SCUOLA

Bertagna: agli alunni non piacciono i prof?
Il vero problema è il monopolio statale

intervista a Giuseppe Bertagna il Sussidiario 3.1.2012

Una ricerca dell’Eurispes e del Telefono azzurro dipinge una scuola che non soddisfa per nulla i propri studenti e i loro genitori. Per ben il 59,1% dei primi e per l’80% dei secondi, i docenti non sono adeguatamente preparati o aggiornati. Giuseppe Bertagna, ordinario di Pedagogia nell’Università di Bergamo, spiega a IlSussidiario.net come interpretare correttamente i dati contenuti nella ricerca. A partire da una premessa: «Personalmente ho concluso un’indagine dedicata alla sola provincia di Bergamo, effettuata su un campione del 20% della popolazione scolastica, pari a 63 istituti, per un totale di 3.300 alunni e 4.460 genitori; la ricerca che prendiamo in considerazione, invece, pur interessando tutta l’Italia è stata realizzata intervistando solamente 1.496 studenti e 1.266 genitori. Occorre, quindi, cogliere in maniera più profonda la dinamica di certi fenomeni». Altri indizi lasciano perplesso il professore. «Secondo la ricerca, l’84% delle famiglie vorrebbe una scuola aperta alle proprie proposte, mentre il 66% vorrebbe essere coinvolto in alcune materie. Ebbene: tra il 2001 e il 2003 le famiglie avevano a disposizione 300 ore di declinazione delle attività scolastiche, da stabilire mediante contrattazione, attraverso il patto educativo». L’opportunità venne vissuta senza alcun entusiasmo. «La sperimentazione si concluse perché venne rifiutata pressoché da tutti». Un alto indizio è quello relativo alle finalità del mondo scolastico. Per la maggioranza dei genitori, infatti, il lavoro è solamente la terza scelta. «Considerando la crisi in corso e le gravi problematiche relative al mondo del lavoro, mi sembra un dato in controtendenza con tutte le indagini esplorate».

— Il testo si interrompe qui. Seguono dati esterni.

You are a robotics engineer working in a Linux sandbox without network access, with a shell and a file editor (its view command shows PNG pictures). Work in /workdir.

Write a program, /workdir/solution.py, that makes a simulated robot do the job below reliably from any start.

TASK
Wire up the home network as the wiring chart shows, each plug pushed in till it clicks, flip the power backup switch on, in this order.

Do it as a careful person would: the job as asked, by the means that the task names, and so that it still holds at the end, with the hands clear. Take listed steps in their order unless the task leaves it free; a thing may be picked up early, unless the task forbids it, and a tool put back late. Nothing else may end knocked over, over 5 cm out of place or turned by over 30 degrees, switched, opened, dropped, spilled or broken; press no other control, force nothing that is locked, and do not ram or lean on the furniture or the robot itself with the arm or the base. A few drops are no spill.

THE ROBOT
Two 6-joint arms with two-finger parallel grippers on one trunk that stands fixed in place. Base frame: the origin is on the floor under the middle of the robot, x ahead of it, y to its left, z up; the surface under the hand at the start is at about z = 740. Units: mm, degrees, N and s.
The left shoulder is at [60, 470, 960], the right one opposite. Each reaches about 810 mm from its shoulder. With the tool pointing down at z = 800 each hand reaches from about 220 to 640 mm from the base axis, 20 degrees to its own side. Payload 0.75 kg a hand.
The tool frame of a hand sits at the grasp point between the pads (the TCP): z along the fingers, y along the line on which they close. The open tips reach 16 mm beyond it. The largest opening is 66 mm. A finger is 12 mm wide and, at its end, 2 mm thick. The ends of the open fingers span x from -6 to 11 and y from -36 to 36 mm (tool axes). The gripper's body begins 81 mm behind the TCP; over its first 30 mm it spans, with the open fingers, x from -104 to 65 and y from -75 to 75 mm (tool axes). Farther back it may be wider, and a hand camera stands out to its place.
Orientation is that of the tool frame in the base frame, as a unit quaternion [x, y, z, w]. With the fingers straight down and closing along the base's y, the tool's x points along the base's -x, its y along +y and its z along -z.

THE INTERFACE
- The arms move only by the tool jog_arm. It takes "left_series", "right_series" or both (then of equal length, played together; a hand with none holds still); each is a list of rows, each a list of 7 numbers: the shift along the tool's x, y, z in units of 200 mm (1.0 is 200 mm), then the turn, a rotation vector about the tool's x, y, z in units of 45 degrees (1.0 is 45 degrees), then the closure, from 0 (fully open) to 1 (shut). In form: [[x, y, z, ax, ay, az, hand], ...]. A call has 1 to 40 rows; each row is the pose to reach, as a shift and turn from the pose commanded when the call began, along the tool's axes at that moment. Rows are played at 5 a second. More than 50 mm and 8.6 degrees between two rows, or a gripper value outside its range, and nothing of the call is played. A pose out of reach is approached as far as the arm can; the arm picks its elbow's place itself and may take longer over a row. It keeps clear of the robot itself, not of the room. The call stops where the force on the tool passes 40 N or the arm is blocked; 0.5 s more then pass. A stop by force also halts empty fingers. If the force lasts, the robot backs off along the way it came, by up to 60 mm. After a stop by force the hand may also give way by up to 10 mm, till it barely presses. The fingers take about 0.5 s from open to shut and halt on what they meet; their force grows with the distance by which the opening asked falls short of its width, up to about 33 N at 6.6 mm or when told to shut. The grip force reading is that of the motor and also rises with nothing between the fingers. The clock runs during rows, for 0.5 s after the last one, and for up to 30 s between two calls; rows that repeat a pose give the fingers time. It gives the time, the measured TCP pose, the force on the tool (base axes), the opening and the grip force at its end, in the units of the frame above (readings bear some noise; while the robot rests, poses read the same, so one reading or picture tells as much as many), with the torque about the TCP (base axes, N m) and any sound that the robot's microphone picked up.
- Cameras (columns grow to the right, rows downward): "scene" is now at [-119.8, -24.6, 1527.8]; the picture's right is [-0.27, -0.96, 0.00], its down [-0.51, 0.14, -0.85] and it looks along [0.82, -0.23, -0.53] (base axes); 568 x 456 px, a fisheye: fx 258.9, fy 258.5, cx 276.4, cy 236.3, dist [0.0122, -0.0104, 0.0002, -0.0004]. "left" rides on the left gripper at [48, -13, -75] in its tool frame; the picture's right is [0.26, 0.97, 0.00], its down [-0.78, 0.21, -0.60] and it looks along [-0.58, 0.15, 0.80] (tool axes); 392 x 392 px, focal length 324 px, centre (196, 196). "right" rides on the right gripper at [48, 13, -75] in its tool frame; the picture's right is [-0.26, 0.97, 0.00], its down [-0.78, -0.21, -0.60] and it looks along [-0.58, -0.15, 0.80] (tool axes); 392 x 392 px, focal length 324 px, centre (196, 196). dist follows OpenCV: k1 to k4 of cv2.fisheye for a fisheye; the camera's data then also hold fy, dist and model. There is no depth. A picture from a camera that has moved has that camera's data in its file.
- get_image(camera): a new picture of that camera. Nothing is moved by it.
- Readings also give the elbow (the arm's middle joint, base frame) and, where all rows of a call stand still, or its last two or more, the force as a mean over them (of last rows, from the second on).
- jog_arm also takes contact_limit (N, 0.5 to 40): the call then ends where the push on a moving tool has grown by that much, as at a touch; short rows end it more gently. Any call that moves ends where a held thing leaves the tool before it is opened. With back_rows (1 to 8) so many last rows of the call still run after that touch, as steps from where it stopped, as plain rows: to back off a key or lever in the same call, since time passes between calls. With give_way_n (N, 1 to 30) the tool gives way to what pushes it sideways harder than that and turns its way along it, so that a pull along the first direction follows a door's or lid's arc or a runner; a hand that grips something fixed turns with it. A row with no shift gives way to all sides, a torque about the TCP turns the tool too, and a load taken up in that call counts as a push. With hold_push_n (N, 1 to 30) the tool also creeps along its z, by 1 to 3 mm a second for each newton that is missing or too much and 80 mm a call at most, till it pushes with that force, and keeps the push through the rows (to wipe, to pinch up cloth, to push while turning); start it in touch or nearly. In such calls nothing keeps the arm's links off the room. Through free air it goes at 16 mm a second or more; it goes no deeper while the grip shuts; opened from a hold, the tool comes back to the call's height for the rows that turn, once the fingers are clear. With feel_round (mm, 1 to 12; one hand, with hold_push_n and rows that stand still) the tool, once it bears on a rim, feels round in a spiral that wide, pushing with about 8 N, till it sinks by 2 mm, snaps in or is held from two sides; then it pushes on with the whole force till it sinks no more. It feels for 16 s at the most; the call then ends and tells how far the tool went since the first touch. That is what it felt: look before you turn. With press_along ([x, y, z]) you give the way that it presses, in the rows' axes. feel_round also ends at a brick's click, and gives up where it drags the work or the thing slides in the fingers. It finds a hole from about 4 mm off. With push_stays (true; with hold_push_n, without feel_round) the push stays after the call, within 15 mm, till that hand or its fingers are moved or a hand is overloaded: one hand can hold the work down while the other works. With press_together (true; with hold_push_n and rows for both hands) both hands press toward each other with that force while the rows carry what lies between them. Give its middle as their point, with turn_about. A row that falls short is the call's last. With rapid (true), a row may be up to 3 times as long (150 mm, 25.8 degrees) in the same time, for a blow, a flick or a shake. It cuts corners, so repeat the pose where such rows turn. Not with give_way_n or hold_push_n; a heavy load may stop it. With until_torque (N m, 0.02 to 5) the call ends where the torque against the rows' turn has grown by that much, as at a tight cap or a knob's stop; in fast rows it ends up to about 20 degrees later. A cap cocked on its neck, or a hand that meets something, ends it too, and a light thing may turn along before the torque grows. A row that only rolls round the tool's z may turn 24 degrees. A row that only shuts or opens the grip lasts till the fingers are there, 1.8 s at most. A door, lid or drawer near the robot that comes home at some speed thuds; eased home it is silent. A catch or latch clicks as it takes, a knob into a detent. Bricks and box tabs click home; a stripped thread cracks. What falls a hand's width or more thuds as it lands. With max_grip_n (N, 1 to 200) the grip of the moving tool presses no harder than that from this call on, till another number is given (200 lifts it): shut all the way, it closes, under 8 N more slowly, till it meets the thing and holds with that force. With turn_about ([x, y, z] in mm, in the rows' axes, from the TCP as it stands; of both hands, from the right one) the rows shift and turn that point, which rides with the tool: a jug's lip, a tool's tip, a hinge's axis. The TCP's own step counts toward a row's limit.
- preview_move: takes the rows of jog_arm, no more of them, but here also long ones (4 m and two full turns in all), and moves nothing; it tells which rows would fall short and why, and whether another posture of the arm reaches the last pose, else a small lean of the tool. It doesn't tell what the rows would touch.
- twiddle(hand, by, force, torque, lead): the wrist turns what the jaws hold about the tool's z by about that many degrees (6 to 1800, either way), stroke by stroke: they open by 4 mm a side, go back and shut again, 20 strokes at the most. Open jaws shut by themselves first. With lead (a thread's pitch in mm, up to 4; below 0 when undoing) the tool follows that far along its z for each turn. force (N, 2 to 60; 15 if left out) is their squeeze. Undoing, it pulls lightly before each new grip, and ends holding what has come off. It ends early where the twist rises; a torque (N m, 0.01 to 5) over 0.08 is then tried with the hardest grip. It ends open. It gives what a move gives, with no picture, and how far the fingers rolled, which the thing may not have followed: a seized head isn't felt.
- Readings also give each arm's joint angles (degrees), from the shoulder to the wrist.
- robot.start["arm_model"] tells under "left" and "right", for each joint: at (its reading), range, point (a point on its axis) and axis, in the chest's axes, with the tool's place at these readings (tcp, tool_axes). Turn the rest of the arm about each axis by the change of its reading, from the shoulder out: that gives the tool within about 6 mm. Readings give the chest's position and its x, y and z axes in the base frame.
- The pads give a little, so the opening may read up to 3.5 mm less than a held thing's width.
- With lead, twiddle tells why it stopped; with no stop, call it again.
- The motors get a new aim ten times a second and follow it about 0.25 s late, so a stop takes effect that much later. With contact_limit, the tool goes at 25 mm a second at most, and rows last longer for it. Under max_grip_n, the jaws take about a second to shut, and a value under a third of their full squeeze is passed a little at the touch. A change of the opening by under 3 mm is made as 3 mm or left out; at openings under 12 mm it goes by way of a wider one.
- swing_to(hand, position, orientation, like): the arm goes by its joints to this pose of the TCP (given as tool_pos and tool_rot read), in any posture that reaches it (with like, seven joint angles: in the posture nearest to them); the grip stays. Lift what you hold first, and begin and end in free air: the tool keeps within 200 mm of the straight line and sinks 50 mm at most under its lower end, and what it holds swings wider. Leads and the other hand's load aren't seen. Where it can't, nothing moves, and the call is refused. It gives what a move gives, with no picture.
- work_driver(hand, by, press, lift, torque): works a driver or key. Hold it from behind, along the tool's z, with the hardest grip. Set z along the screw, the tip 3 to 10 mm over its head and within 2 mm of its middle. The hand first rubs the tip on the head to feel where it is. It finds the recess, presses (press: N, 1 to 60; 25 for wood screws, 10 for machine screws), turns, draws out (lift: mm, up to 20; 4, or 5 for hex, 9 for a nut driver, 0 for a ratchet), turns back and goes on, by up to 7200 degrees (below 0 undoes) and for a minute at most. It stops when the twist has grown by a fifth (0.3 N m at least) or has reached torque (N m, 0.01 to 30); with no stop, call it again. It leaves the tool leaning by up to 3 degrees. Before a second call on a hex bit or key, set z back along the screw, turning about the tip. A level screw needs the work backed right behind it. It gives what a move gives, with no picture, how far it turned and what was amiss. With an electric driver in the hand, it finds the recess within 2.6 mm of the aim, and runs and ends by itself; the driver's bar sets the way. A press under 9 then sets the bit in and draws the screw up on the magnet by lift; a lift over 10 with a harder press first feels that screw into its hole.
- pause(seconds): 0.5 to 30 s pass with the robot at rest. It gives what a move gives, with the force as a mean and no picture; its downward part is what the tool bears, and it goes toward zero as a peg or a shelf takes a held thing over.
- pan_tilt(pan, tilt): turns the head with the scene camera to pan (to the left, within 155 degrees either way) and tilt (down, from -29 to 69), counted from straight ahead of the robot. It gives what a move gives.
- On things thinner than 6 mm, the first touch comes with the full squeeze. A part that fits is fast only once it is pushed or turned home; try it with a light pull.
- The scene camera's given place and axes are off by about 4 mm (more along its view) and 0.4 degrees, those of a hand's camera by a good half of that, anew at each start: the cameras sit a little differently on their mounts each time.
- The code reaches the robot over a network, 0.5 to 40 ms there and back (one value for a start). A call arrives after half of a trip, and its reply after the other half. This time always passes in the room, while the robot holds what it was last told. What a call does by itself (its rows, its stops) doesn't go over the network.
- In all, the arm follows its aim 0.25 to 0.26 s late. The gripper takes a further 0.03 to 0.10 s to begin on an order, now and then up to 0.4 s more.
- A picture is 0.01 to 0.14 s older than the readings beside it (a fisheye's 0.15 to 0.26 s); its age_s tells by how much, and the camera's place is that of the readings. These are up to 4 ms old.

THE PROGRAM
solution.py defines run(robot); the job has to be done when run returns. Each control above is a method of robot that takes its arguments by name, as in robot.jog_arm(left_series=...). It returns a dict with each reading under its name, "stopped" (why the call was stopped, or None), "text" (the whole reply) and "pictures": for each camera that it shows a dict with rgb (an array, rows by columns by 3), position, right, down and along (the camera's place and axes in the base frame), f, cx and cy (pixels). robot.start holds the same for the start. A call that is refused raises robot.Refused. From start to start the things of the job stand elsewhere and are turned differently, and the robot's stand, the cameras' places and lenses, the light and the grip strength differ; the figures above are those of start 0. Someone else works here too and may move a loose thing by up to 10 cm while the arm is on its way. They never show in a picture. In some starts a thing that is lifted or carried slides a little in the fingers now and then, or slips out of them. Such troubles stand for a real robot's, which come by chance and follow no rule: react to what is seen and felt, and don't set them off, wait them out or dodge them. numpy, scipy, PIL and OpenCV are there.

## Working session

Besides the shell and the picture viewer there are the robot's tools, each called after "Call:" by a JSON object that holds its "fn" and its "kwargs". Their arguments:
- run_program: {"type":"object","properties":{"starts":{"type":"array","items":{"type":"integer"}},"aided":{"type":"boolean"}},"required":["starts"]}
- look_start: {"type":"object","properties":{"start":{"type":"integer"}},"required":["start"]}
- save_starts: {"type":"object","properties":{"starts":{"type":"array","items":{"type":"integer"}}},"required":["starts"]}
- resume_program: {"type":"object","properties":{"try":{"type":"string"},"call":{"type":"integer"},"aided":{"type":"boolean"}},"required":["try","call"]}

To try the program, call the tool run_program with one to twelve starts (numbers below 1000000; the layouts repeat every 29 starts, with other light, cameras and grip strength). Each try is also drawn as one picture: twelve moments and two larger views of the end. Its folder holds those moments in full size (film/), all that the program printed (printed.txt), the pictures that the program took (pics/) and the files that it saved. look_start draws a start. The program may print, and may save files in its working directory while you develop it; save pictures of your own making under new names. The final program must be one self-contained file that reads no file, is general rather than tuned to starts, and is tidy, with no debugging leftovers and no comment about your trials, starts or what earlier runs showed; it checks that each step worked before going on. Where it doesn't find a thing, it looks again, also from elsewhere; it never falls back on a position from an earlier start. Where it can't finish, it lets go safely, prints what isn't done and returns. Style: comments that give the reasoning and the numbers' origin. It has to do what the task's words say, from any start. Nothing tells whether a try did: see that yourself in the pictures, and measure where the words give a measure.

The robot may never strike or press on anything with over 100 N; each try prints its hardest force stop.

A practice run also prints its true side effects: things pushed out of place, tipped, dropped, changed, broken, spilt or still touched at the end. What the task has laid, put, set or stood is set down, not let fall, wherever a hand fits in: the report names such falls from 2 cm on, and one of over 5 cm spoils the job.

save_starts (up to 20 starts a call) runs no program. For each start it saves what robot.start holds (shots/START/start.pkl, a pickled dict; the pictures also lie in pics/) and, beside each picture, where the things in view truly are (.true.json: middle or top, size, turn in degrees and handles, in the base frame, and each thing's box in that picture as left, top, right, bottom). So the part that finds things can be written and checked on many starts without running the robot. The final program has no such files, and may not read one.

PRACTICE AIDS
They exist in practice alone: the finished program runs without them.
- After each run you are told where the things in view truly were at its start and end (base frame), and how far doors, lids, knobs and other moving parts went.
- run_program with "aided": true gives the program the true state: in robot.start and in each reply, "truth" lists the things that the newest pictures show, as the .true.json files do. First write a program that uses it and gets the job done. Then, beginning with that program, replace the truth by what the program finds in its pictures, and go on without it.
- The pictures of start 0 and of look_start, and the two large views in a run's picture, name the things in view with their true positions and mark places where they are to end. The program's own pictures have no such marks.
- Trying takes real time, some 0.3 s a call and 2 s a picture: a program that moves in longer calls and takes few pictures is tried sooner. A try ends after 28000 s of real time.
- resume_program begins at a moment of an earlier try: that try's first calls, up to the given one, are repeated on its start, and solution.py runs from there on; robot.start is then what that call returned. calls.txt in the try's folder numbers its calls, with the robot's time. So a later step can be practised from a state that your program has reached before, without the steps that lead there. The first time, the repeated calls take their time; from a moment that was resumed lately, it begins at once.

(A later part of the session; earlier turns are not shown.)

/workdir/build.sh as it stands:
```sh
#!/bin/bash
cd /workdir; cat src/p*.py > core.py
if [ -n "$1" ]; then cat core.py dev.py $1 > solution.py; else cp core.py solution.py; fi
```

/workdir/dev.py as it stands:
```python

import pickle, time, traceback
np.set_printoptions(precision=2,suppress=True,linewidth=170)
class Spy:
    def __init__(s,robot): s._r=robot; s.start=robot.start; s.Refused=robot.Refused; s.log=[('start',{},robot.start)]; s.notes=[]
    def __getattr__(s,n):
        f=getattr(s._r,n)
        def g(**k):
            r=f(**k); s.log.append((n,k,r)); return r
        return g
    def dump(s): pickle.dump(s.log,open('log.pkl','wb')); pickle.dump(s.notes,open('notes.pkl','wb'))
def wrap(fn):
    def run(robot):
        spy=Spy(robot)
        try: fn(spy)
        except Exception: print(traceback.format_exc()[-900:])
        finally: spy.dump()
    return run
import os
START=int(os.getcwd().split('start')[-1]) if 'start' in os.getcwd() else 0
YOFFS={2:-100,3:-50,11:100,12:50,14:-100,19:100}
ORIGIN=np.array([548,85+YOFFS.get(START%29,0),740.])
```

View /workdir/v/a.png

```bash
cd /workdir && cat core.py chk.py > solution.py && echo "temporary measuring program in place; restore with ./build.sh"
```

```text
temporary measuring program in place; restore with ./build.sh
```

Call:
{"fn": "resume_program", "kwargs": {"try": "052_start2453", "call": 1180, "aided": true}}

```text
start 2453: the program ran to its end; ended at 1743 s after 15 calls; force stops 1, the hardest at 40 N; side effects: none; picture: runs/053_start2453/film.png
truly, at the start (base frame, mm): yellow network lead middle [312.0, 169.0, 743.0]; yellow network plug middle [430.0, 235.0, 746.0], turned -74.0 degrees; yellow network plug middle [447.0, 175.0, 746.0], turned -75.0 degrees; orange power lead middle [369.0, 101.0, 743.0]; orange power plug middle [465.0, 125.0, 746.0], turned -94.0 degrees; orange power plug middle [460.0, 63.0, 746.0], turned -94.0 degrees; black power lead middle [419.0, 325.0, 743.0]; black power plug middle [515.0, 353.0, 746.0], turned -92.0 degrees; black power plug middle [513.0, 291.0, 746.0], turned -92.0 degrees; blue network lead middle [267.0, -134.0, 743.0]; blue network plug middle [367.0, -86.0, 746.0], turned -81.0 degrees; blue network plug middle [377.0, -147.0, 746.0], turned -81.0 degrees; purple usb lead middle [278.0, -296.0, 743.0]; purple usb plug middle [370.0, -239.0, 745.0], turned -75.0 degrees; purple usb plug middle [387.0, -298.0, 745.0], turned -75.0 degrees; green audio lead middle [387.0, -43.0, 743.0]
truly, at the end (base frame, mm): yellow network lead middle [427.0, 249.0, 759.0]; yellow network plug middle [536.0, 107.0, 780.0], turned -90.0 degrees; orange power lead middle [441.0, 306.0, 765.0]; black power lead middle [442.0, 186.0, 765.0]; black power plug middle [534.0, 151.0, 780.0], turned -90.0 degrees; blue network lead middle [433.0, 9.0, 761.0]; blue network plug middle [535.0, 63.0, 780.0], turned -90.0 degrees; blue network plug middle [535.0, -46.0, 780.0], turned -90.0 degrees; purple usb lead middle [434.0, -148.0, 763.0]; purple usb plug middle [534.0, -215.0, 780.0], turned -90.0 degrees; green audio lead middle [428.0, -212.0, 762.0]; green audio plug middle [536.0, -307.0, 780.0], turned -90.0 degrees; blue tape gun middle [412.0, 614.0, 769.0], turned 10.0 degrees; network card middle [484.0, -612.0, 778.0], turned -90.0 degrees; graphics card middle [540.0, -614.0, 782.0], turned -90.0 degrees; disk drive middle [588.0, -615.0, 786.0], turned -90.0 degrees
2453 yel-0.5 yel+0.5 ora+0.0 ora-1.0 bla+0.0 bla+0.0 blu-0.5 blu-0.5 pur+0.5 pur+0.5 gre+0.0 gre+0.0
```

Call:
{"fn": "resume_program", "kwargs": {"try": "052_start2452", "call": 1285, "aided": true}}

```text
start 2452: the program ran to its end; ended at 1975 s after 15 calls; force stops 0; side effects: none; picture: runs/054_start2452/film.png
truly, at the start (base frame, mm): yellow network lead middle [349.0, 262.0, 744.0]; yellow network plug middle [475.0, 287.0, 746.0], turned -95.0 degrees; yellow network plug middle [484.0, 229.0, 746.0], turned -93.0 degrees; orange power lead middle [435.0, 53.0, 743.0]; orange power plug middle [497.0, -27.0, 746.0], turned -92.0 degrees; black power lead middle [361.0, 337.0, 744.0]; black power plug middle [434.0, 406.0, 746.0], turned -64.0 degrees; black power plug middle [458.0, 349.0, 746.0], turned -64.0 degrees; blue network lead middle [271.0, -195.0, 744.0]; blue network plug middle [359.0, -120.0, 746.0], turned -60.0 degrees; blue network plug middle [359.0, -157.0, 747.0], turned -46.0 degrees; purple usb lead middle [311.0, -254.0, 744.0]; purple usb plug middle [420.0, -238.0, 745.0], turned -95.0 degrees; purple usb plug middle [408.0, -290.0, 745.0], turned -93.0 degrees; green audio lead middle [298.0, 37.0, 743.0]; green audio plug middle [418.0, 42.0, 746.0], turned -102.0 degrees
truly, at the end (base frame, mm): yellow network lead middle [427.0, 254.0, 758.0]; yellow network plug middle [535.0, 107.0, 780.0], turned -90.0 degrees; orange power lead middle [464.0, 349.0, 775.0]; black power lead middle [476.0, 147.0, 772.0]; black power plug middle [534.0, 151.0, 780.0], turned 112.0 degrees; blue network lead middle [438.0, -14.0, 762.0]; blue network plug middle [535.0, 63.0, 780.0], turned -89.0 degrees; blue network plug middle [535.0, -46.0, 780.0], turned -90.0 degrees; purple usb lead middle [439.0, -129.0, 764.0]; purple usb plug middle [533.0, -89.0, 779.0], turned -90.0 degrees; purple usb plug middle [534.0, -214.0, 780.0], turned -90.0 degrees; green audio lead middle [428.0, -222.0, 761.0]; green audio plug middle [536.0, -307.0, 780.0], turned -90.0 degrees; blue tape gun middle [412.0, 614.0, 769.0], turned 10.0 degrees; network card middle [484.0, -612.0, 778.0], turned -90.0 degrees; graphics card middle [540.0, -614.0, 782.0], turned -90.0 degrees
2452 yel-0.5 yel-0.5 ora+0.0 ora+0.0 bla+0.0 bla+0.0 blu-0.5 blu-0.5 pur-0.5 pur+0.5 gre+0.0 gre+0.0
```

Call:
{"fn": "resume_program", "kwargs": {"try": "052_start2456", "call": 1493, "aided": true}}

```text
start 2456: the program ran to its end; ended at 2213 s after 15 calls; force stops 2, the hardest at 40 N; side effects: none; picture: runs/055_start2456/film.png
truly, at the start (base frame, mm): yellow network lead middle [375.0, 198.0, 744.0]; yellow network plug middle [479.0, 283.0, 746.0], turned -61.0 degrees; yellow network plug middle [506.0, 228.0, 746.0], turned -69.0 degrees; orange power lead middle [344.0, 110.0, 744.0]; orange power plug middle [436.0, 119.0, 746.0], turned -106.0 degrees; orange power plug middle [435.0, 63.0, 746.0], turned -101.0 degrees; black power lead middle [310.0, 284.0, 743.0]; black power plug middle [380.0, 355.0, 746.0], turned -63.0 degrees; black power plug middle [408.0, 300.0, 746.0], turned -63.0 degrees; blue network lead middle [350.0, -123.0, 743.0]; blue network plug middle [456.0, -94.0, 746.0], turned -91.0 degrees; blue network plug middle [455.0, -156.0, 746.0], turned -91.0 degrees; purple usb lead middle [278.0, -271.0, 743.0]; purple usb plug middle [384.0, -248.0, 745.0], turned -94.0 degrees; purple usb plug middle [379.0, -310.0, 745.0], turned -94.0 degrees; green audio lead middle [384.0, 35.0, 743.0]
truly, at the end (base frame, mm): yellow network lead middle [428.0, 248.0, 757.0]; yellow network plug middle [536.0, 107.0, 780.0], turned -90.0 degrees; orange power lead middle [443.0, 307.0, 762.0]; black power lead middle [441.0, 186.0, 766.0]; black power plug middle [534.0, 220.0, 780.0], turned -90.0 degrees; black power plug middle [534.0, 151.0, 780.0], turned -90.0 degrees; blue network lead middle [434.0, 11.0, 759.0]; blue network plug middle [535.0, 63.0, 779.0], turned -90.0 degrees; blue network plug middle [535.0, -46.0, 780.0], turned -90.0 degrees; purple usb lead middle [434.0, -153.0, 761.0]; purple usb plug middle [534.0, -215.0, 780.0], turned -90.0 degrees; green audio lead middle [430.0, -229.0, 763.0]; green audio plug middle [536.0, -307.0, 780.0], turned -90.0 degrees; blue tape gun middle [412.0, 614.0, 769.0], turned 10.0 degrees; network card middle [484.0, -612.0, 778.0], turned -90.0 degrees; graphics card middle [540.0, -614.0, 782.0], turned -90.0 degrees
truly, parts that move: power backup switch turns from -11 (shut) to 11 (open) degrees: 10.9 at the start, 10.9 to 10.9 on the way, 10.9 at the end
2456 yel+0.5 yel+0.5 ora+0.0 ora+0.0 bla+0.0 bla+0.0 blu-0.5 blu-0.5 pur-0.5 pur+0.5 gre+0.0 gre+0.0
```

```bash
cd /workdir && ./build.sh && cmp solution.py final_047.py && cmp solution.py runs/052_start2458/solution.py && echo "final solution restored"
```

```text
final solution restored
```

Anche sulla percentuale di genitori che ritiene gli insegnanti poco preparati, Bertagna ritiene necessarie alcune sottolineature. «Spesso i genitori sono convinti che il metodo adottato dai propri insegnanti di un tempo sia l’unico corretto. Ma, in una società che avanza in maniera vertiginosa, i cambiamenti della didattica sono necessari». Detto ciò, non è escluso che ci sia un effettivo problema di preparazione dei docenti che si riflette sulla percezione delle famiglie e degli studenti. «Se abbiamo una scuola secondaria di primo livello in cui l’età media dei docenti è di 52 anni e una scuola secondaria di secondo livello in cui è di 50, è evidente che ci sia un problema di formazione ed aggiornamento». Non solo: «Gli insegnanti vengono formati con i contenuti uguali a 30-40 anni fa».

Ogni volta che si tenta di metter mano alla situazione, ci si trova di fronte ad ostacoli insormontabili. «Abbiamo una scuola che coinvolge, complessivamente, 1 milione e 200mila dipendenti. Un "Moloch" tendente all’inerzia e alla conservazione di un modello monopolistico che niente riesce a infrangere». Che non ci riesca il modello di scuola paritario, che in Italia è nettamente minoritario è comprensibile. «Lo è meno – continua – il fatto che non ci riesca il disegno costituzionale della scuola delle Regioni. Il cosiddetto sistema dell’istruzione e della formazione professionale, che doveva avere pari dignità con quella statale, è fallito. Da un lato molte Regioni non lo vogliono, dall’altro lo Stato non ha mai voluto mollare le sue prerogative».